A feasibility study assessing ultrasound of lower leg and foot muscles reported that images obtained of the abductor hallucis muscle from participants over the age of 60 years displayed increased echo intensity and 18% were excluded from measurement analysis due to poor visualisation of the muscle borders
. We obtained similar findings. Verhulst
 also reported that age was the most determinant factor for echo intensity. This can be explained by increased infiltration of fat and collagen which accompanies age-related loss of skeletal muscle mass
. It is unclear whether increased adipose deposition in the abductor hallucis muscle is associated with hallux valgus, or age-related changes. However, it has been noted that muscle adipose deposition is associated with a decline in muscle strength and function in older adults suggesting such changes may not be favourable to those with hallux valgus.
[39, 41] We attempted to recruit participants of a wide range of ages in each of the four hallux valgus groups, however the mean age of participants was not equal across the groups with mean age rising as the stage of deformity increased. Although this is consistent with the identification of increasing age as a risk factor for hallux valgus, it is possible that increasing age may have contributed to the decreasing muscle size characteristics. Lower limb muscle mass has been found to decrease by 25% from age 20 to 70 years
The results of this study should be considered in light of limitations. The cause and effect relationship between abductor hallucis muscle size reduction and hallux valgus severity could not be assessed due to the cross-sectional nature of the study design. Furthermore, from the original images, 18% were excluded from the analysis because they displayed high echo intensity making it difficult to visualise the muscle boundaries for measurement analysis. This is suggestive of increased adipose and collagen tissue within the muscle which creates multiple interfaces and increased reflection of the ultrasound beam
A limitation of 2D imaging was obtaining images that represented the same cross-sectional slice of the abductor hallucis muscle across the participants. Although we used a standardised procedure to image the muscle, the placement of the probe along the reference line varied due to the individual differences in the position of the abductor hallucis muscle in relation to this line. Not only does the muscle move inferiorly in feet with hallux valgus, but individual differences have also been shown in the course of the muscle (whether arciform or straight)
. However, this limitation did not appear to greatly influence the reliability of the image measurements in the current study, despite randomisation of the order of the images being analysed, coupled with the researcher being blinded to the feet the images were depicting.

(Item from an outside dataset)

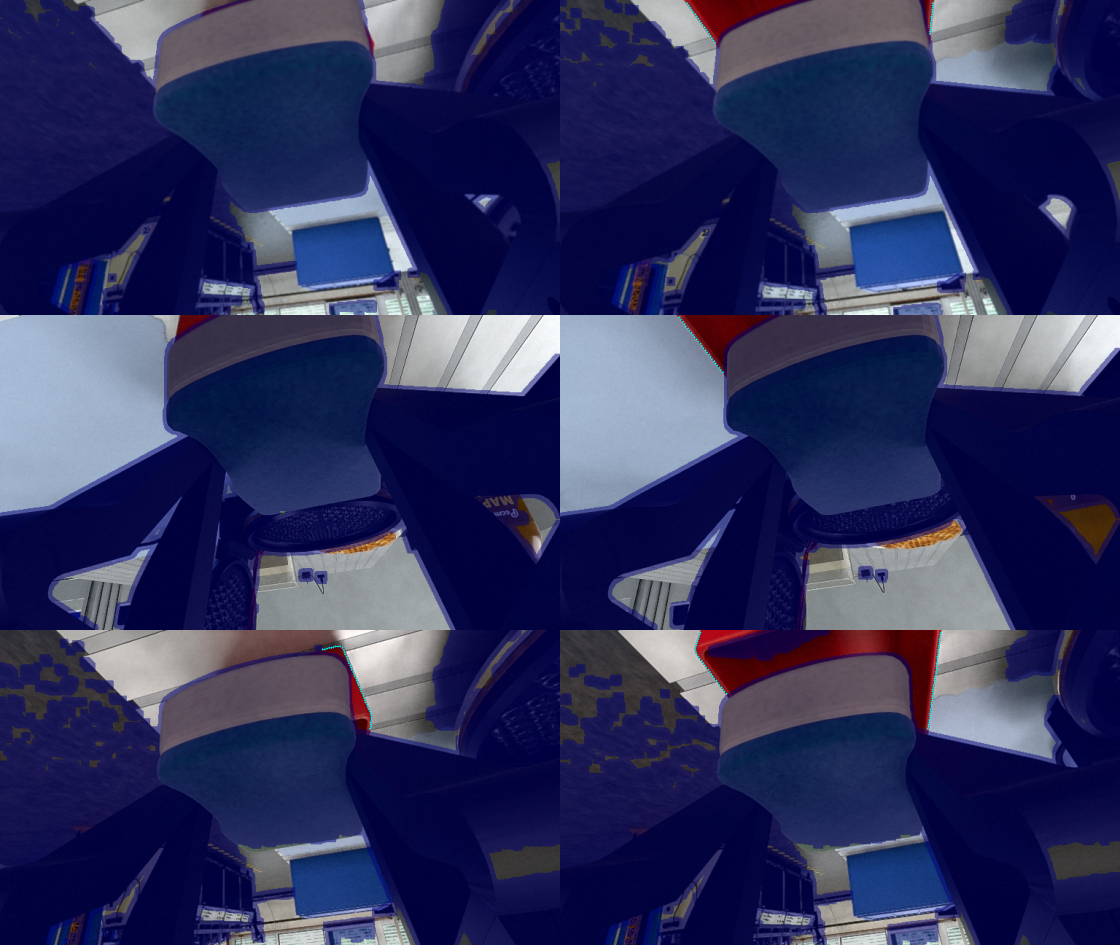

A final limitation was that foot length and width was not measured so it is unknown whether the muscle size characteristics differ between foot size.
Future work may employ the use of electromyography in conjunction with ultrasound to assess functional parameters of the abductor hallucis muscle during various strengthening exercises to determine which exercise best activates the muscle in those with hallux valgus. Future research may also examine ultrasonic size characteristics of other muscles involved in the development of hallux valgus (i.e. hallux flexors and extensors, adductor hallucis) as these muscles also lose their normal anatomical relationship with the 1MTPJ.